要是人生也算是一条河,我该是从西林河的下游,一步步逆水往上游走的。真正走近西林河,已是出来工作二十多年后。其实没特意走近时,我买了摩托车,就常到西林河边的中心市场买衣裳。对小镇上的人来说,县城总带着点新潮,让人心生向往——当然,那是淘宝还没进千家万户的年月。

有年冬天,我到龙门中心市场给奶奶、外婆挑过年的新衣,西林河边大叶榕飘飞的落叶把我看呆了。我停下脚步,盯着那些落到楼顶、河面、路上的叶子,它们悠悠打着旋儿飘下来,竟有种说不出的壮观。一阵风过,落叶忽然就带着诗意钻进心里,西林河也跟着成了我心里美的意象。
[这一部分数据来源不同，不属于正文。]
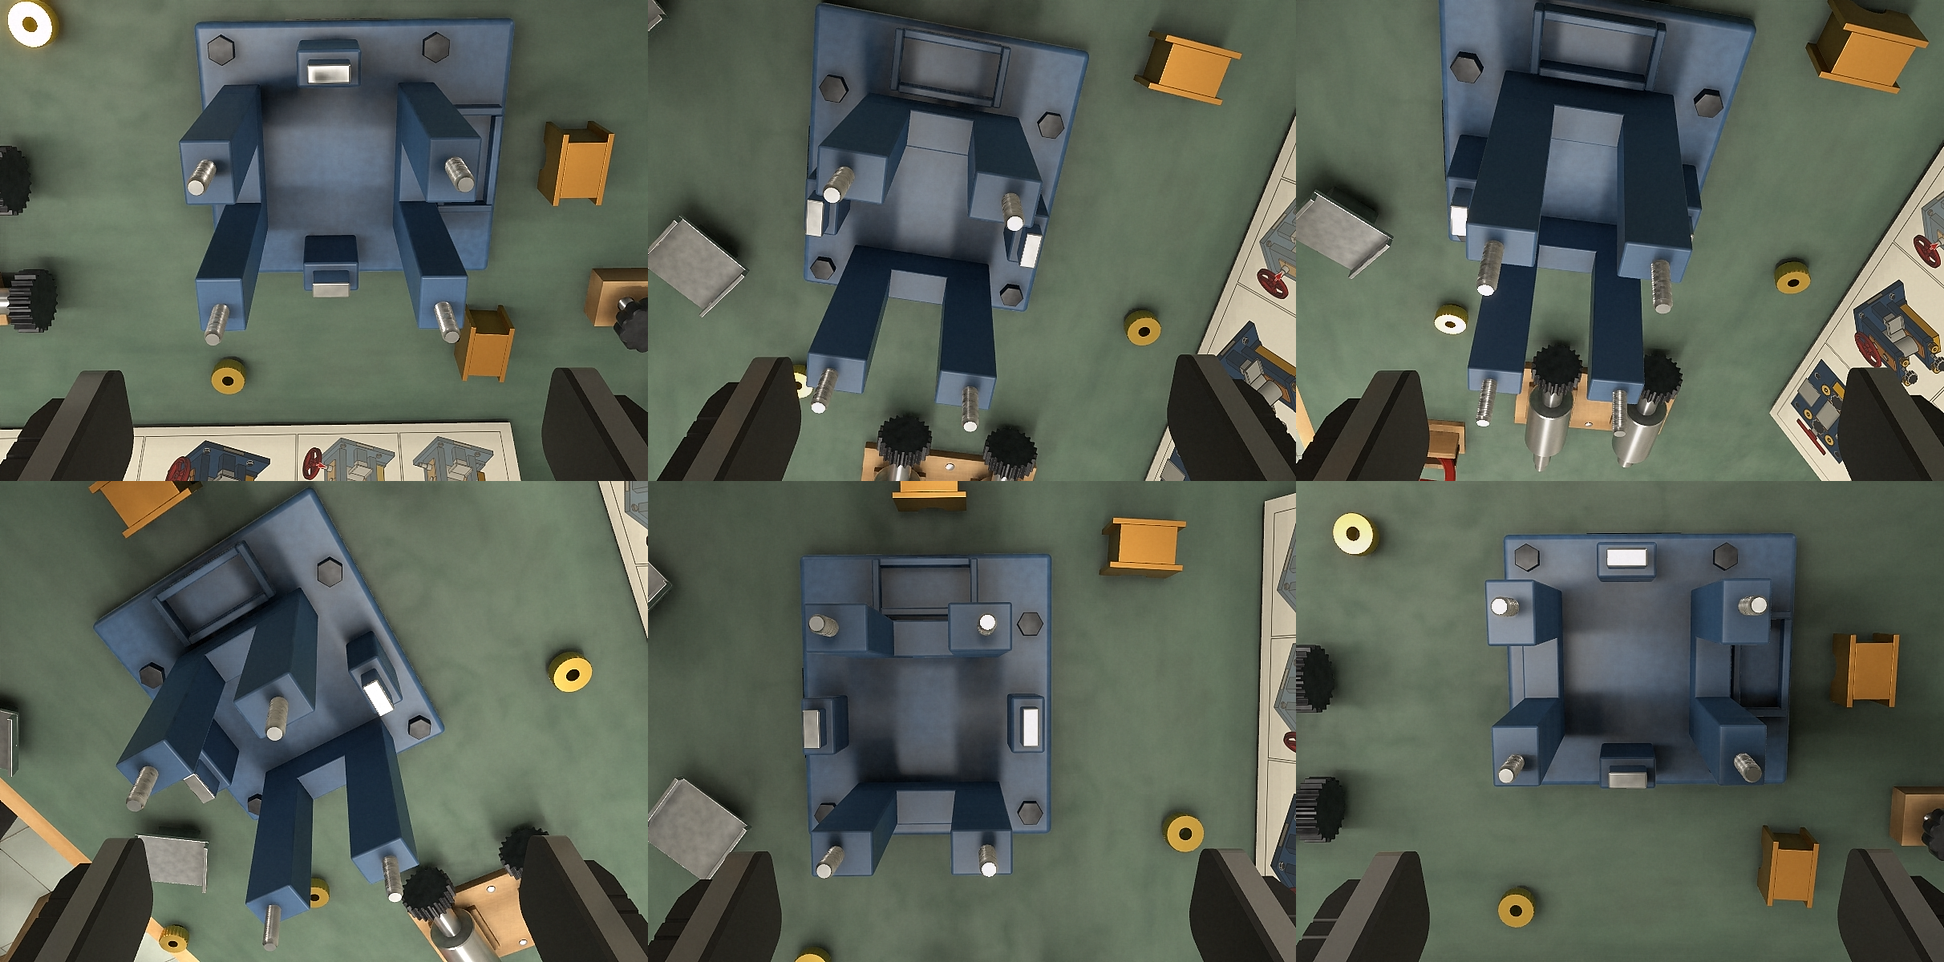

真到了西林河跟前,奶奶和外婆都已不在了。没有华丽的转身,也不是一路高歌着往前冲,人生转了个弯,我竟意外到了离西林河不远的龙城第二小学任教,开始了另一种生活,另一种追求。这般没预料、没计划的安排,倒让我体会到一种没算计、没目的,甚至没方向的感觉。或许,这就是归宿吧。人对着生命追问到底,就像问这奔涌的大河为啥要流,为啥从古到今总朝着东去,其实没多大意思。我在心里劝自己:人活着,能努力让生命的大多时刻都过得踏实美好,就够了。

既来之,则安之。于是在西林河边,我守着这份看似平静,却得时时适应的工作。目光常常落到河上,从春到夏,从秋到冬,从清晨到黄昏,就这么看着西林河在我一天天的日子里淌过,安安静静,朝着一个方向,好像不被谁珍视,也不被谁留意,只管自己流着。它打哪儿来,又往哪儿去呢?

我真不知道西林河的源头在哪儿。就像我知道父母生了我,可爷爷奶奶的爷爷奶奶打哪儿来?是不是打一开始就住在我出生的小村庄?这“一开始”又有多久?这些问题,我答不上来。所以总觉得,西林河的源头比黄河的源头还难寻。就算沿着河岸一直往上走,也会撞见新的支流,支流上又有更小的支流,没个尽头。黄河的源头在巴颜喀拉山脉,百度上一搜就有详细答案;可搜西林河的源头,却找不到明确的答案。想来越是身边的东西,越难摸清,尤其它名气不大的时候。河流和人,是不是也差不多呢?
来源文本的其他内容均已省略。